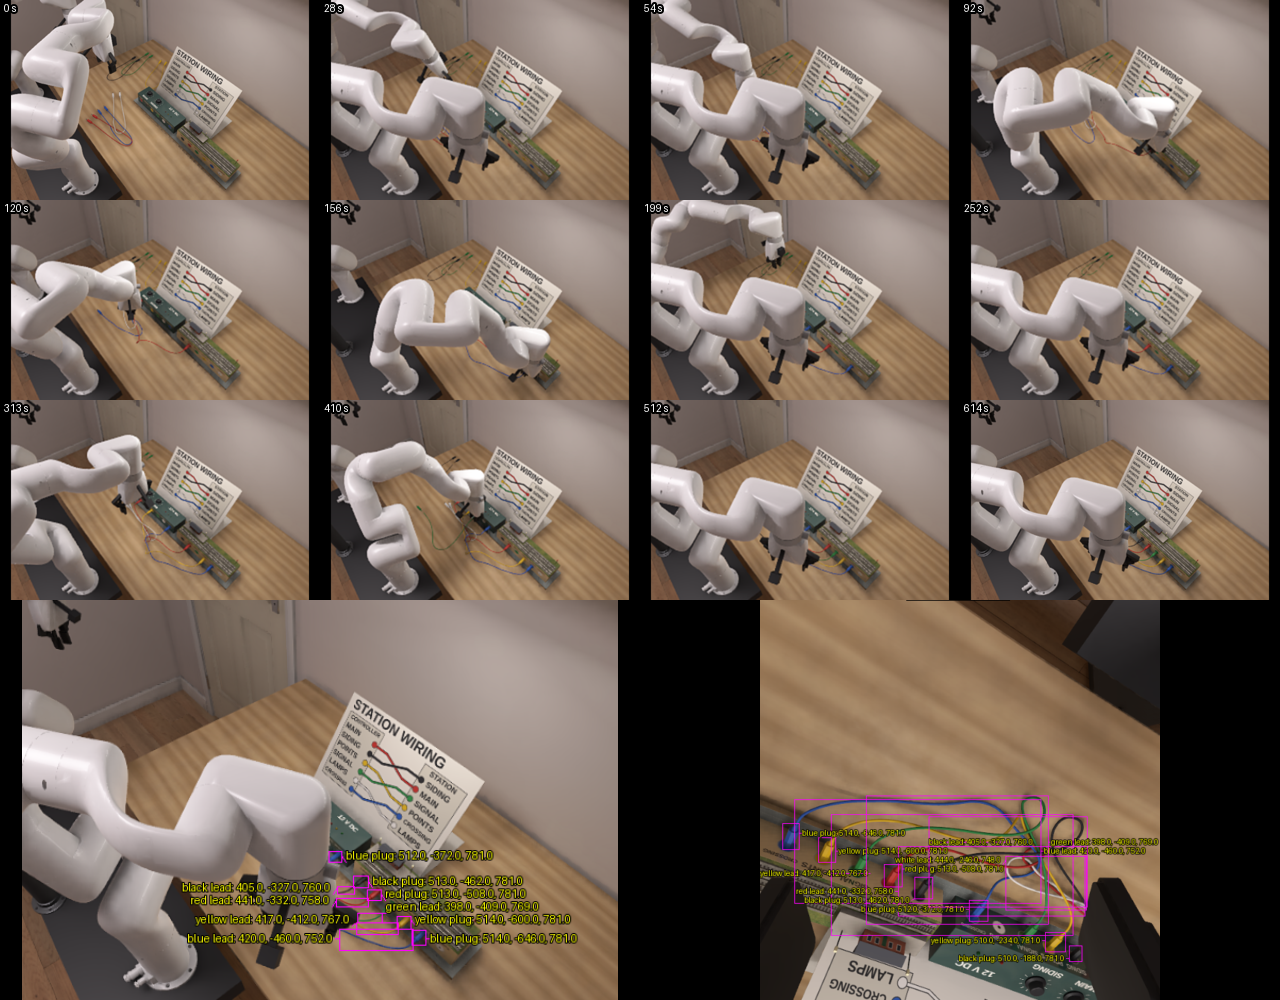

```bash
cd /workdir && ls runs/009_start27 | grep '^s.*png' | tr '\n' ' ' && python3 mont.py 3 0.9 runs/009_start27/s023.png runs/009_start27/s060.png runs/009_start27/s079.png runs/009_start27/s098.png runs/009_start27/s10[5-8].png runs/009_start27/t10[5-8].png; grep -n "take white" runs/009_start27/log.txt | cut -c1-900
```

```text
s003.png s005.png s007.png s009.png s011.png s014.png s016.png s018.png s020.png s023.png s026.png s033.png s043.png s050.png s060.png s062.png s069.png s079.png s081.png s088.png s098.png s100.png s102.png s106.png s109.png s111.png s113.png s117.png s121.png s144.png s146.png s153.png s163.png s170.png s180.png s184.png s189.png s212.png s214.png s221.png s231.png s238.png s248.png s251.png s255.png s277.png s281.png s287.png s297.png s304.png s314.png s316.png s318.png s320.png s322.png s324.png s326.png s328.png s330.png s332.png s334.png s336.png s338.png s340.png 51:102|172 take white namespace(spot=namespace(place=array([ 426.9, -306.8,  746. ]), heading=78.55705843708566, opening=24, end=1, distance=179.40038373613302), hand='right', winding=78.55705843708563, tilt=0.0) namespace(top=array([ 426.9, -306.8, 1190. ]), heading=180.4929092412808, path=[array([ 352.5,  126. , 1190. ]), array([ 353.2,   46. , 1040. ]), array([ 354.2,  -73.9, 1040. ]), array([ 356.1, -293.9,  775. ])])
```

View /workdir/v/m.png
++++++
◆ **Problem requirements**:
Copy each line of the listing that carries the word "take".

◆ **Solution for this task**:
cd /workdir && ls runs/009_start27 | grep '^s.*png' | tr '\n' ' ' && python3 mont.py 3 0.9 runs/009_start27/s023.png runs/009_start27/s060.png runs/009_start27/s079.png runs/009_start27/s098.png runs/009_start27/s10[5-8].png runs/009_start27/t10[5-8].png; grep -n "take white" runs/009_start27/log.txt | cut -c1-900
s003.png s005.png s007.png s009.png s011.png s014.png s016.png s018.png s020.png s023.png s026.png s033.png s043.png s050.png s060.png s062.png s069.png s079.png s081.png s088.png s098.png s100.png s102.png s106.png s109.png s111.png s113.png s117.png s121.png s144.png s146.png s153.png s163.png s170.png s180.png s184.png s189.png s212.png s214.png s221.png s231.png s238.png s248.png s251.png s255.png s277.png s281.png s287.png s297.png s304.png s314.png s316.png s318.png s320.png s322.png s324.png s326.png s328.png s330.png s332.png s334.png s336.png s338.png s340.png 51:102|172 take white namespace(spot=namespace(place=array([ 426.9, -306.8,  746. ]), heading=78.55705843708566, opening=24, end=1, distance=179.40038373613302), hand='right', winding=78.55705843708563, tilt=0.0) namespace(top=array([ 426.9, -306.8, 1190. ]), heading=180.4929092412808, path=[array([ 352.5,  126. , 1190. ]), array([ 353.2,   46. , 1040. ]), array([ 354.2,  -73.9, 1040. ]), array([ 356.1, -293.9,  775. ])])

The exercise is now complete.